Видел я Сашино мужество и иного рода. Мы проводили лето в Алуште. Я приехал туда по Сашиному зову. Почему он выбрал это самое скучное и непоэтичное место на всем крымском побережье, не помню. Аня и Саша жили в маленькой и дружной московской колонии, облюбовавшей тихий край городка. Хотя это место находилось в стороне от алуштинского променада, сюда каждый вечер наведывались комсомольские патрули и заставляли игравших в волейбол женщин надевать поверх сарафанов баски. Голые плечи считались неприличными.
– Вы не на пляже,- говорил двадцатилетний белобрысый и красноглазый альбинос, капитан комсомольской полиции нравов.
– Но это же спорт!- бессильно возражали мы.
– Спортом занимаются на стадионе, а здесь открытое место. Потрудитесь соблюдать приличия.
– Вот не знали, что русский сарафан неприличен. Это же национальная одежда. Его наши бабушки носили.
– Не умничайте, если не хотите в милицию.
– За что?- спросил Саша.- За ум или за сарафан? Парень посмотрел на Сашу, и его белые, в красном обводе глаза налились ядовитой желтью ненависти.
– У вашей жены, гражданин, национальная одежда не сарафан, а котиковая шуба.
– Вы ошибаетесь,- улыбнулся Саша.- Моя жена русская. А у вас есть зачатки мышления. Почему вы не развиваете их? Зачем вы мотаетесь по жаре и мешаете людям жить? Кстати, вы знаете, что женщины под сарафаном голые? Да,
596
да, совсем голые, даже без фигового листа. Снимите с них мысленно сарафан, что вы там видите? Ай-яй-яй, а еще комсомолец!…
С раскаленным злым лицом парень повернулся и пошел прочь.
Любопытно, что это идиотское ханжество и прочие крымские «бетизы», как говаривал Лесков, обязаны своим появлением визиту Сталина в Крым. Ему не понравились кипарисы за их траурность, курортницы – за легкомысленный вид. И пали под топорами и пилами прекрасные старые деревья, а стыдливая комсомольская юность взяла на себя заботу, чтобы ни один лишний сантиметр загорелого женского тела не оскорблял целомудренного взгляда.
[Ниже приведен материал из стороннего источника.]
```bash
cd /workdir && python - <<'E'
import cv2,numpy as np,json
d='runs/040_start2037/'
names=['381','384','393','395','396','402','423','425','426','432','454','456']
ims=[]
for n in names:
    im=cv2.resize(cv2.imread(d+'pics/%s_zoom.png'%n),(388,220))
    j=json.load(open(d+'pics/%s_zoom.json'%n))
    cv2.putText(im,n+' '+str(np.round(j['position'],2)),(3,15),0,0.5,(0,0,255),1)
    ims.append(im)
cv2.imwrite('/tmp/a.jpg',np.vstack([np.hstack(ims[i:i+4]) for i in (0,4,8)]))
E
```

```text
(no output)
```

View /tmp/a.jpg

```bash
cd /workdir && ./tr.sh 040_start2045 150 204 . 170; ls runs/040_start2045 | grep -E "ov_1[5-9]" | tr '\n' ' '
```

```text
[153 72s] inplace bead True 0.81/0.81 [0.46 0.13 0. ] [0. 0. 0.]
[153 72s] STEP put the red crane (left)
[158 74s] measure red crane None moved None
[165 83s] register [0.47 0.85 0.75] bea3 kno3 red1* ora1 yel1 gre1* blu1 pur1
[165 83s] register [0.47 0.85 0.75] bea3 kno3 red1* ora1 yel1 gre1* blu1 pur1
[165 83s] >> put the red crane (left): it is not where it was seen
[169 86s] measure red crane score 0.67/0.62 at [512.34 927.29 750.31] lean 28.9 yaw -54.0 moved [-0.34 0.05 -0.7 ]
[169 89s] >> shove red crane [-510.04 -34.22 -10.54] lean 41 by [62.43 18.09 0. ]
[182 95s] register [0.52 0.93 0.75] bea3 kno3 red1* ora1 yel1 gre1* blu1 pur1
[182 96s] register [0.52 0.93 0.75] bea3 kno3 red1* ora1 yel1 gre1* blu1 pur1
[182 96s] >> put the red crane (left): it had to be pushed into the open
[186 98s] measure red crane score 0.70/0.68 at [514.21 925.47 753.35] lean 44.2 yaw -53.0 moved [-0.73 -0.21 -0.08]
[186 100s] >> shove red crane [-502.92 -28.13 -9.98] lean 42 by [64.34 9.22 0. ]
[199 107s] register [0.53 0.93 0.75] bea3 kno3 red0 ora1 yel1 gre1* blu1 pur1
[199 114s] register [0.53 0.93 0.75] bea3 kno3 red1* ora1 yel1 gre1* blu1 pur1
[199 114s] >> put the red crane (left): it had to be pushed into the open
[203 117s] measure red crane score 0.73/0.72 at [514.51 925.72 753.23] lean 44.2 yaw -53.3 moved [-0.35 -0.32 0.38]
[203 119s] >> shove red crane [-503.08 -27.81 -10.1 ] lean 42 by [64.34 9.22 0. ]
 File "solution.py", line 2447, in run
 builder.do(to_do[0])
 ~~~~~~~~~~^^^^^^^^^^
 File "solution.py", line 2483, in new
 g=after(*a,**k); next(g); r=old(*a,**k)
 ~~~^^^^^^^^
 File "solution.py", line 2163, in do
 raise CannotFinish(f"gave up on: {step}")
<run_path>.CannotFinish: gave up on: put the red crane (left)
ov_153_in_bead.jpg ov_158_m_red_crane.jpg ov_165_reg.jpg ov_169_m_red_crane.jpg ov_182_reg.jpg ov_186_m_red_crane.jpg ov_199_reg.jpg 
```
Но я не к тому вспомнил Алушту. В дни, когда мы безмятежно резвились под присмотром комсомольских патрулей, в «Правде» появилась разгромная статья о спектакле Театра сатиры по новой пьесе Галича, написанной в соавторстве. Еще шел с неубывающим успехом «Вас вызывает Таймыр», ожидалось, что и новый спектакль на гребне этого успеха принесет театру битковые сборы и славу. Так поначалу и шло, и вдруг – мощный залп из всех бортовых орудий. Мнение «Правды» было в ту пору непререкаемым, каждое критическое слово звучало как приговор к высшей мере. И что-то загадочное было в этой статье: стрельба из пушек по воробьям, мрачно-безжалостный, предельно грубый тон, будто речь шла не о легкой, непритязательной комедии – о сотрясении государственных основ, и все это – при совершенной бездоказательности разносного текста. Невинные и довольно беззубые шутки персонажей преподносились как угроза общественному вкусу, традиционная комедийная путаница трактовалась как попытка дезориентировать советских людей перед лицом капиталистической опасности. Из статьи становилось ясно: если порочная пьеса останется в репертуаре, то нечего и думать о построении коммунизма.
Словом, то был сталинский маразм на высшем уровне, когда отбрасываются все моральные запреты, приличие, вежливость, дневной разум и чувство реальности. И на что потрачен весь этот неимоверный боевой арсенал? На уничтожение милой театральной шутки. Лев Толстой меньше напрягался, ниспровергая Шекспира. Но там гигант борол гиганта, здесь же на кусочек пастилы накинулась раздувшаяся в железную свинью мышь.